Beware: AP Tests Ahead
March 8, 2020
It is everyone’s least favorite time of the year: AP season. Whether you are signed up to take one, three, or six tests, you are among the hundreds of kids who are just starting to process that the tests are a mere couple of months away. A couple of months, you say? Plenty of time to study later, surely, right? Wrong, especially if you are enrolled in any AP math class, including Calculus AB, Calculus BC, and Statistics. This Saturday marks the first mock exam of the second semester, and math students will be the first victims of the season.
If you are new to the AP system, welcome; let me provide a basic run-through of what Saturday exams look like. As early as 7 am, students will begin trickling into their preferred classroom, hoping that they can snatch a seat in their teacher’s classroom to avoid being sent out to an unfamiliar room. Over the next half an hour, friends express their shared angst over the impending task, either stress eating from the pastries laid out or consciously avoiding food for the fear that they will be sick during the test. Then, when the clock strikes 8, the test begins.

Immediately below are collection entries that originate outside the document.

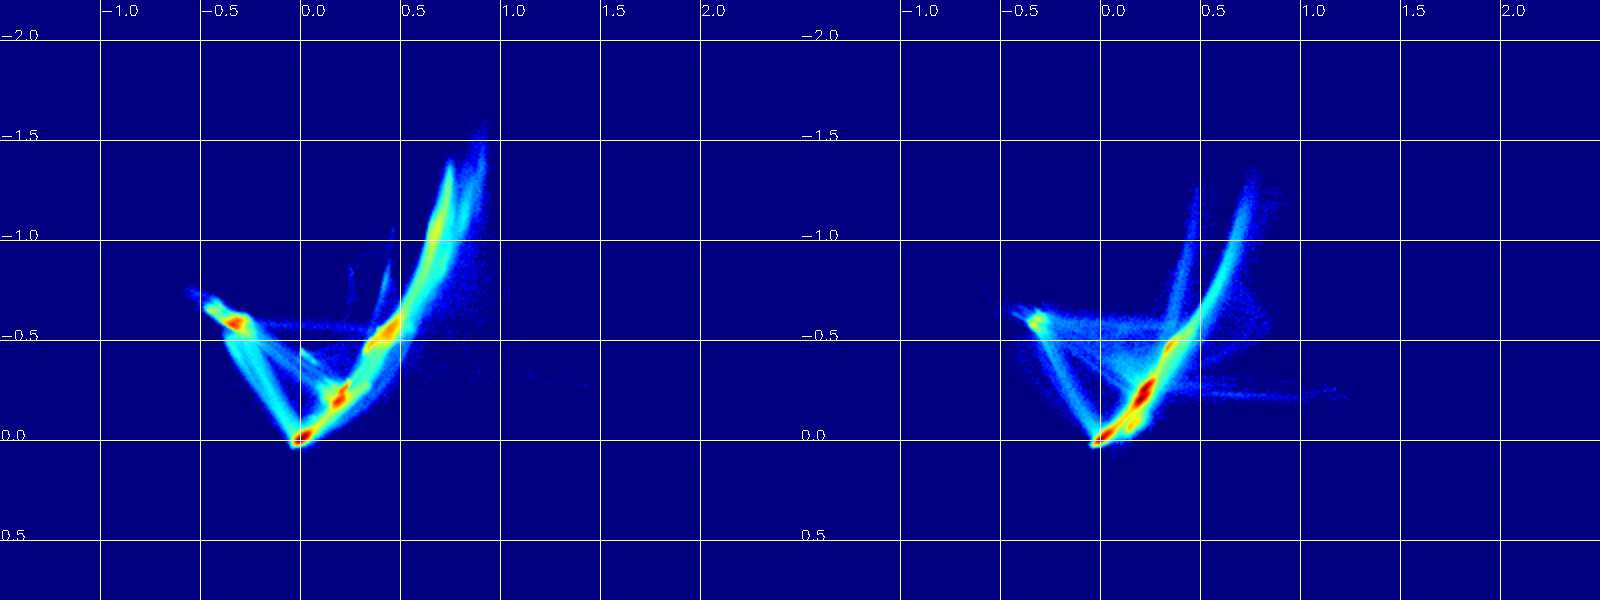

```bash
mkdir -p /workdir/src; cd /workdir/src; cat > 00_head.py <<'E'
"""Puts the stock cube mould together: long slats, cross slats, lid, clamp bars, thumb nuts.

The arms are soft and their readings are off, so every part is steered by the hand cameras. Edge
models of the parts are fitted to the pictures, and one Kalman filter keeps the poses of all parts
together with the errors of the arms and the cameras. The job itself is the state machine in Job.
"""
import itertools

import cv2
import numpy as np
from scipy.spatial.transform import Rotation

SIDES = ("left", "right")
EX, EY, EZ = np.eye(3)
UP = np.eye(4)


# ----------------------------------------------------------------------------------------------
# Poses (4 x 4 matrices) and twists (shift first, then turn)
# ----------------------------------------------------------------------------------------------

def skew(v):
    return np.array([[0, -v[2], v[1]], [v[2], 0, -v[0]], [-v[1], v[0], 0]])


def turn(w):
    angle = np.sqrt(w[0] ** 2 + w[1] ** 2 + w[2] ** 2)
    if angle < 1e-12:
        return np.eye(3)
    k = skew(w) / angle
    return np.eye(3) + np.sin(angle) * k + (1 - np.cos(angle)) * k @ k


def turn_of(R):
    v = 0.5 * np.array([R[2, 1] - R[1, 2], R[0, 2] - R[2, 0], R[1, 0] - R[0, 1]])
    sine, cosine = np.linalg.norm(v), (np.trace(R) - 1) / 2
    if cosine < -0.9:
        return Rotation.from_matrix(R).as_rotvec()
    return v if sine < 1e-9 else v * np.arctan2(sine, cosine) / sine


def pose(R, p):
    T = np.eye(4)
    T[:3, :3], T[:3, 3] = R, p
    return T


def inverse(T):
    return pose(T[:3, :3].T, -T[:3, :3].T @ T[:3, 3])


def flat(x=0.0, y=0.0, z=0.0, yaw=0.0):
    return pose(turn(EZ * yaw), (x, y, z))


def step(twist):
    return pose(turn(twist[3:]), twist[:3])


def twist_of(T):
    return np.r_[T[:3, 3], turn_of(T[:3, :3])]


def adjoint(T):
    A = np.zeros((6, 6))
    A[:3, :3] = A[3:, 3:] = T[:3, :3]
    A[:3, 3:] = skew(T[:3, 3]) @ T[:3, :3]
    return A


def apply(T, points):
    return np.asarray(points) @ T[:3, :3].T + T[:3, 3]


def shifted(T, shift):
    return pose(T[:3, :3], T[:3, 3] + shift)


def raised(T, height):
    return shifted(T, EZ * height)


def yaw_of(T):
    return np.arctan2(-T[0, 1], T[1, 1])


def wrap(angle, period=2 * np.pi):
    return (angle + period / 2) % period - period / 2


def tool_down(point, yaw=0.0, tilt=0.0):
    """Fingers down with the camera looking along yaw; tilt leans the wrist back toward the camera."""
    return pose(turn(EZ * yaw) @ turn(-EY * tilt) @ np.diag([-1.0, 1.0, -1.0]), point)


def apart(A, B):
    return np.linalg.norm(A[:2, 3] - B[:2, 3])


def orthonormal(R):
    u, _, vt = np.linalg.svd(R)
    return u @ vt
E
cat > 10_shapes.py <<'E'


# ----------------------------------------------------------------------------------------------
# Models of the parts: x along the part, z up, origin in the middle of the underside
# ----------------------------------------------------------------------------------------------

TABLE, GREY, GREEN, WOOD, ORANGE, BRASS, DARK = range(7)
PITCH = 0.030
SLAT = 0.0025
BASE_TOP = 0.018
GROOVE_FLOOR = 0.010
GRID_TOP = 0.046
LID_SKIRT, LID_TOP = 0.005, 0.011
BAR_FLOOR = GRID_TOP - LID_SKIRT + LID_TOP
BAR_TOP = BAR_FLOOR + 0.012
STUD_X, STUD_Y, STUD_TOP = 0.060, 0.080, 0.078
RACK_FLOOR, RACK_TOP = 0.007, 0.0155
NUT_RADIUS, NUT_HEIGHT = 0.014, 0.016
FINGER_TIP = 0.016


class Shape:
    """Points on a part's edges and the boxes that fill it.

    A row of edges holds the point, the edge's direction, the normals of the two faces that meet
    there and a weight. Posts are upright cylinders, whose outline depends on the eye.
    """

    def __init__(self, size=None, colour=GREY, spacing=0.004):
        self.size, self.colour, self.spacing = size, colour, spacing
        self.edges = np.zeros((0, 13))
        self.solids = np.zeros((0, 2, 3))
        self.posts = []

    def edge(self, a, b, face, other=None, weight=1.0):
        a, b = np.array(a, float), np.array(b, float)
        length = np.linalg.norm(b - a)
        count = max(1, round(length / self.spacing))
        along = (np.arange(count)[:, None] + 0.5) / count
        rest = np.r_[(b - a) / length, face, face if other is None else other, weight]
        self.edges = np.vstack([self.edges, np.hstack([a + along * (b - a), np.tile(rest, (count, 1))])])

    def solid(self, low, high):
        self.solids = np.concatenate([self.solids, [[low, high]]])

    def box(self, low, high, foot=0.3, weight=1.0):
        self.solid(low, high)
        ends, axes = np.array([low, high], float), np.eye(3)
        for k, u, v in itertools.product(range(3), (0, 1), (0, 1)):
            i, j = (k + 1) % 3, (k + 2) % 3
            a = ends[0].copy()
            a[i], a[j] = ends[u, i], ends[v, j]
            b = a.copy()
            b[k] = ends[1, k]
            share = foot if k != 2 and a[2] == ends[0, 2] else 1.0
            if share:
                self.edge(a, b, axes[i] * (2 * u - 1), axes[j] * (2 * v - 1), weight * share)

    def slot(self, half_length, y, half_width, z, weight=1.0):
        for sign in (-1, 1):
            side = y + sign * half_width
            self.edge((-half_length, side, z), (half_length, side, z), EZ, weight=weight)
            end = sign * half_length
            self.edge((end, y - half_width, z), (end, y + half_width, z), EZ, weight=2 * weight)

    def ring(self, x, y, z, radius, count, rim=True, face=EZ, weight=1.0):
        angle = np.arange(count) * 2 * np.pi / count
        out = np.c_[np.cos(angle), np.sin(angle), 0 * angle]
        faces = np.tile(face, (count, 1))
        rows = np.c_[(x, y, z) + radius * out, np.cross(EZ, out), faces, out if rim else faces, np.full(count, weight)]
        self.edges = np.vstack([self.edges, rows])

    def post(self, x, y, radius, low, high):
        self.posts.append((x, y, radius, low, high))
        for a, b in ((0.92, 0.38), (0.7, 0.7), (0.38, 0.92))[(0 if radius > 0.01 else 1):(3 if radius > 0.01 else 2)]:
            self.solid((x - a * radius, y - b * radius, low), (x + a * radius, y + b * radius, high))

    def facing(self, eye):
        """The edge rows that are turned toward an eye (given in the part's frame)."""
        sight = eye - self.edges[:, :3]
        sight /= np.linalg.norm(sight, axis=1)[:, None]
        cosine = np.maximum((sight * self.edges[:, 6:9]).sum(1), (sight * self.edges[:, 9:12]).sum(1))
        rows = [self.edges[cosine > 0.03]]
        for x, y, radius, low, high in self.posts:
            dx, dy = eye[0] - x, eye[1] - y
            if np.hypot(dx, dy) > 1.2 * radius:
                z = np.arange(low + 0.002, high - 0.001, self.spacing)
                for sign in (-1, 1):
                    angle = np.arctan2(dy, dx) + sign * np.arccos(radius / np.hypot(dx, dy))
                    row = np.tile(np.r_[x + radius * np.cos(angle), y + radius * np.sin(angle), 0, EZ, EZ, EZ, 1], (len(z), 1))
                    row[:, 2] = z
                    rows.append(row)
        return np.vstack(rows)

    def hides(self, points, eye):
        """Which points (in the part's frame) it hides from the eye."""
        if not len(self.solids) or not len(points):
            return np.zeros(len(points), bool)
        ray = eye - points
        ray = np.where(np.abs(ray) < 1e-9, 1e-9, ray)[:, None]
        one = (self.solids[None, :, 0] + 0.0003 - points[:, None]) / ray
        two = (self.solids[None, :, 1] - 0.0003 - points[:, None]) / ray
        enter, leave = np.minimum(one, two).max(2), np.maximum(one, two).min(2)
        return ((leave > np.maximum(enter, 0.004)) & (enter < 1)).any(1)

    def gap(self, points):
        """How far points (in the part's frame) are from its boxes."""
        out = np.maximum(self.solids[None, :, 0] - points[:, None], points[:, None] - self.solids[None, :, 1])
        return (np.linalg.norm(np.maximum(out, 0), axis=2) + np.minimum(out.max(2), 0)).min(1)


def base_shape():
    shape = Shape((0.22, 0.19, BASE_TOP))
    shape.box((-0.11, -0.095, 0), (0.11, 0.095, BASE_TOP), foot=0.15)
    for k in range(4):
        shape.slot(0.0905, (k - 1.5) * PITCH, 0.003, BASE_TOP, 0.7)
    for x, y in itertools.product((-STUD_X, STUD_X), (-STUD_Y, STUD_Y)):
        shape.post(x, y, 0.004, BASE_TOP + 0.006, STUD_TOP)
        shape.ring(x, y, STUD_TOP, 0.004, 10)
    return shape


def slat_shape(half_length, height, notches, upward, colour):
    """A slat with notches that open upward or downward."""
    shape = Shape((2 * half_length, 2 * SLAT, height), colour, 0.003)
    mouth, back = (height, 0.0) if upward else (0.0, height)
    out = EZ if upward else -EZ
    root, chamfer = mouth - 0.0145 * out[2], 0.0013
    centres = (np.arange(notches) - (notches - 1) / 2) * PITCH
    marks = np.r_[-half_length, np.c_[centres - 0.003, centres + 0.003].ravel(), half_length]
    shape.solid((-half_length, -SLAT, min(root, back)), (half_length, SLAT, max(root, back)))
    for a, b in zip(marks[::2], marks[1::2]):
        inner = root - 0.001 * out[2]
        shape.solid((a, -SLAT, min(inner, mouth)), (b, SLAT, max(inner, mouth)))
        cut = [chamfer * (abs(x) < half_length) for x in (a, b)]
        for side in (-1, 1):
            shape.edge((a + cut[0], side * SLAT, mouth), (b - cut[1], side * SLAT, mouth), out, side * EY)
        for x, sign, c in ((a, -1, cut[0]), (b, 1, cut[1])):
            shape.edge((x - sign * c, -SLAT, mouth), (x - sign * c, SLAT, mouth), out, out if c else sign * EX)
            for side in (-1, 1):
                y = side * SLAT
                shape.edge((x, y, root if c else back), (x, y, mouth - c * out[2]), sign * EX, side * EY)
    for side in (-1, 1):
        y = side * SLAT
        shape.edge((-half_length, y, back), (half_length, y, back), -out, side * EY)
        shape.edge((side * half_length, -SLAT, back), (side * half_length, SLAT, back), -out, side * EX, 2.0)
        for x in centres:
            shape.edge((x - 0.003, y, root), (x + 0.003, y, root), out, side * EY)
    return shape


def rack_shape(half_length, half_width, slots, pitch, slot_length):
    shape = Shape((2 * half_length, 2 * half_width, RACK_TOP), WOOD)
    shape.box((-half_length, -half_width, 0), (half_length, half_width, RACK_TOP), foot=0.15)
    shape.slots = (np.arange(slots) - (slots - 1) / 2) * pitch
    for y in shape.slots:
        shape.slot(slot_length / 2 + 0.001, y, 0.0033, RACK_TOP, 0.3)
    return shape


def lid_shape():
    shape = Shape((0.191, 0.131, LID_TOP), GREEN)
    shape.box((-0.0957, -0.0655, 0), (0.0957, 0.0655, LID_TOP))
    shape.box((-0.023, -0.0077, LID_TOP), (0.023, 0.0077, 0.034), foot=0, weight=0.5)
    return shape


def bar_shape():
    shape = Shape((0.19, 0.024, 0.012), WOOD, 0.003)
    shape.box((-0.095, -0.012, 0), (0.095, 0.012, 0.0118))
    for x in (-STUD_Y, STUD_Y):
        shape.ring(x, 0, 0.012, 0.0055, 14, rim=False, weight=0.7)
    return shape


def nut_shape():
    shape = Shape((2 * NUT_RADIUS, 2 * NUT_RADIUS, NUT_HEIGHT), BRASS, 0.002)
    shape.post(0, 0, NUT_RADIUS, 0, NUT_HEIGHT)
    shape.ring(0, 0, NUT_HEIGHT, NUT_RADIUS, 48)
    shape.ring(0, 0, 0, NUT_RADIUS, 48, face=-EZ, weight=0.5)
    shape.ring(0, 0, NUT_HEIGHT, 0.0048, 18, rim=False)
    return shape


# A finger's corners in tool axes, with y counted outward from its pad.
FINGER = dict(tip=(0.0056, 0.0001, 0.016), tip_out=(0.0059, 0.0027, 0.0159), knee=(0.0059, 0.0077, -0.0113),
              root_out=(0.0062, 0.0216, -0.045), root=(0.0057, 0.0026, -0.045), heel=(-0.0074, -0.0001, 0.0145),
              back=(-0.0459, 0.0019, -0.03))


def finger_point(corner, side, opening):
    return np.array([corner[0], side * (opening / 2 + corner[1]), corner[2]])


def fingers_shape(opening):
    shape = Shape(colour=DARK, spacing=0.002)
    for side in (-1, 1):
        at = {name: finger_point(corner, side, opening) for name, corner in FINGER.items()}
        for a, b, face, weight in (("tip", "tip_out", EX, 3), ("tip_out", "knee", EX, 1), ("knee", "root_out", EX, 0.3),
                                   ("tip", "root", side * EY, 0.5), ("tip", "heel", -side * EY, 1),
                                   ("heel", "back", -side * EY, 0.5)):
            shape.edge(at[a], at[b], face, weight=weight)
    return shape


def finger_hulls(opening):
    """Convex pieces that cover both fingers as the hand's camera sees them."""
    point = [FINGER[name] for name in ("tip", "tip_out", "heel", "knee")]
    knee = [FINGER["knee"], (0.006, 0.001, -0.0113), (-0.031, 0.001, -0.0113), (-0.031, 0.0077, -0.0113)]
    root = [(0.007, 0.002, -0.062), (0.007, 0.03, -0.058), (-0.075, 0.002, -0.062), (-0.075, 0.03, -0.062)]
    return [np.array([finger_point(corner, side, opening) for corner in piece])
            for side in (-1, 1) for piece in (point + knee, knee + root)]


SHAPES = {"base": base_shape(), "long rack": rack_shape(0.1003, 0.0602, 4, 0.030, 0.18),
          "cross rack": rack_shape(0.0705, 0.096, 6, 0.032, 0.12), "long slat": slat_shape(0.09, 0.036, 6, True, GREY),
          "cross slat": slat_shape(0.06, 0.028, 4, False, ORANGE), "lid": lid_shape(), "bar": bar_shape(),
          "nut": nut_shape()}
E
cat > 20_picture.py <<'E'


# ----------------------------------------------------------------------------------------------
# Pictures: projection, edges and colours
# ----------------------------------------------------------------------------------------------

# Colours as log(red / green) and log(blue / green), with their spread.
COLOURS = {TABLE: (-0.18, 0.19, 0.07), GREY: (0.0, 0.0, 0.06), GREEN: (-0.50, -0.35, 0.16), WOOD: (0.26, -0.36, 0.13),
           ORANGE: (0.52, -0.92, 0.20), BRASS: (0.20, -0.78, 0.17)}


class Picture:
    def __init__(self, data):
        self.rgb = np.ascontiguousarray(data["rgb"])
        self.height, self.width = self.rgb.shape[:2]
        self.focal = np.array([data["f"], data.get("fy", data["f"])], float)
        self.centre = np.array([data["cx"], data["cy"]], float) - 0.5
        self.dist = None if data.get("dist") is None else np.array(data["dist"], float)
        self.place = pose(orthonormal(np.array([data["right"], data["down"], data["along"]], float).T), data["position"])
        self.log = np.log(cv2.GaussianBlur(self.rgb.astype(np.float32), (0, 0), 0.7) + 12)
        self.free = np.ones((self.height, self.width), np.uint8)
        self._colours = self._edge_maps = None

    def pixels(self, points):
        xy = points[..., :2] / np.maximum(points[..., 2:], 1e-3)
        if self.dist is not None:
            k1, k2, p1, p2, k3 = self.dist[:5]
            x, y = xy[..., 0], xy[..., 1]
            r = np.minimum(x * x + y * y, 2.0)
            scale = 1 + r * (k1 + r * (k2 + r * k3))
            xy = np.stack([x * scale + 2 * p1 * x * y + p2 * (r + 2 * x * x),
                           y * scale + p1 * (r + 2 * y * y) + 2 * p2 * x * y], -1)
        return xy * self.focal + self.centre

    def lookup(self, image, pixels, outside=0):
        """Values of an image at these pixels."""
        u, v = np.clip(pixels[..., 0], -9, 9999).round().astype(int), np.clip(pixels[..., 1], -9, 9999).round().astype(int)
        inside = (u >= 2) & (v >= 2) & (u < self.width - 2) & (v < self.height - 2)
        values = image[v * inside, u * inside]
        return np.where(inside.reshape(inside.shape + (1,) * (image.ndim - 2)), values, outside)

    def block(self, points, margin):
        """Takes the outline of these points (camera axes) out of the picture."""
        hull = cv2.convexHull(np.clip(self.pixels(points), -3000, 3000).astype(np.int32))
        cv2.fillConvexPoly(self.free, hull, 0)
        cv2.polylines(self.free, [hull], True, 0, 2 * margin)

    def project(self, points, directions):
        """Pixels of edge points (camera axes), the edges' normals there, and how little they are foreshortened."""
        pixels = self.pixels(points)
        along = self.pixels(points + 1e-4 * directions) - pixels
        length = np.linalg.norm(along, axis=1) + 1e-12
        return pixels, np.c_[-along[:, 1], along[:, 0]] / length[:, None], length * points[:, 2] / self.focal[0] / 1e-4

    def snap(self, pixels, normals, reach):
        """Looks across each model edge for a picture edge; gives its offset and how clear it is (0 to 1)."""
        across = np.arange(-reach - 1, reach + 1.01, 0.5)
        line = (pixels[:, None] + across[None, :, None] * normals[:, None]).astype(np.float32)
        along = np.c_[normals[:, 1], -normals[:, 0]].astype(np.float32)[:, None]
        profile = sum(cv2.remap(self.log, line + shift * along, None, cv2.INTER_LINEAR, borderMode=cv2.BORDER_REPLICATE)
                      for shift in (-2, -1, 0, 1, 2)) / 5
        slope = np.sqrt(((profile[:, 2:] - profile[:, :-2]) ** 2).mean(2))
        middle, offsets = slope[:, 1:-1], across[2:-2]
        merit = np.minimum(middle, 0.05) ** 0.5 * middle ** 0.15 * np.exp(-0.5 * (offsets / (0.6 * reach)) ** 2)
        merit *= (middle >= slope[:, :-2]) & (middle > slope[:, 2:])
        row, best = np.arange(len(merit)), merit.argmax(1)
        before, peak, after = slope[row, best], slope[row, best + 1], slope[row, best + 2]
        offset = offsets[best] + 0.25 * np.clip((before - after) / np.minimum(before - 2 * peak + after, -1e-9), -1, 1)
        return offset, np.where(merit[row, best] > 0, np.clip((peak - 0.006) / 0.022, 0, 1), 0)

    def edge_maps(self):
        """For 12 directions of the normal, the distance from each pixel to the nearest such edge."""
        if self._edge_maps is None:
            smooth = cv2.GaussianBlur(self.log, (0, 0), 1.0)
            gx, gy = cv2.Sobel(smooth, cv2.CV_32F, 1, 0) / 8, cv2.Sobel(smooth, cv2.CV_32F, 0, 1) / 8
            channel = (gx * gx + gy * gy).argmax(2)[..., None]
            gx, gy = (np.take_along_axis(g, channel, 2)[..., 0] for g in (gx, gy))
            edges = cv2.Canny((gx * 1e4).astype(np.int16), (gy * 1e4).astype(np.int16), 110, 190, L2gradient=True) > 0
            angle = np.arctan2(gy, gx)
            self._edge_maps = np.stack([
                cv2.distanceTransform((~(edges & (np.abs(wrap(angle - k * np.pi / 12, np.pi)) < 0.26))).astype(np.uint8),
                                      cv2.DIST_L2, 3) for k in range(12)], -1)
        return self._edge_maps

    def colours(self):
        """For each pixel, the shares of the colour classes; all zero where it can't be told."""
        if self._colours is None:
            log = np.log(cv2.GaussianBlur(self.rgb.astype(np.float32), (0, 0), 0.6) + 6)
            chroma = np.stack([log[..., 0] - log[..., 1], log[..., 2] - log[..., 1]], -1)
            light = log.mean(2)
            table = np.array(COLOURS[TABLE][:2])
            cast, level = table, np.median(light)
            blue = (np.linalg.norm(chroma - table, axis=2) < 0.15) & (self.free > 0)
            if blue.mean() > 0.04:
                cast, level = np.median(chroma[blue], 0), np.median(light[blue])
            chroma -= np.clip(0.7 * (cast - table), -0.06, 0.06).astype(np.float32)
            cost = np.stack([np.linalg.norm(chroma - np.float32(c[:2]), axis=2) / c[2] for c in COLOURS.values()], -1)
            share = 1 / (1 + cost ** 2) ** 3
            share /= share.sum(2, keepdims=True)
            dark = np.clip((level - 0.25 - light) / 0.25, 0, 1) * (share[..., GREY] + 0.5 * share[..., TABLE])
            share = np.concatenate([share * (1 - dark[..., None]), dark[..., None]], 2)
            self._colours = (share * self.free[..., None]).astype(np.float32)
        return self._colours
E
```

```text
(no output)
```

After roughly four hours of math equations, students exit their classrooms in one of two states: victoriously clutching an exam they did not fail or sulking out the doors, head hanging, disappointed at their scores. By Monday, though, these students walk into their classrooms humbled, ready to work hard and ace the next mock exam – which, for BC students, is the following Saturday.
It is hard to find people who are confident over the upcoming tests. Most students are scared to go through the exam, only to mark everything as wrong when the grading period begins. Fernando Flores, a junior in Calculus BC, is one such student. Flores shared that he is worried that, when the time comes, his mind will blank on all the knowledge he has spent all year learning: “If someone shows me how to do something, I’ll say, ‘Oh yeah, I know that.’ But, if not, it takes me a minute to remember how I’m supposed to solve the question.”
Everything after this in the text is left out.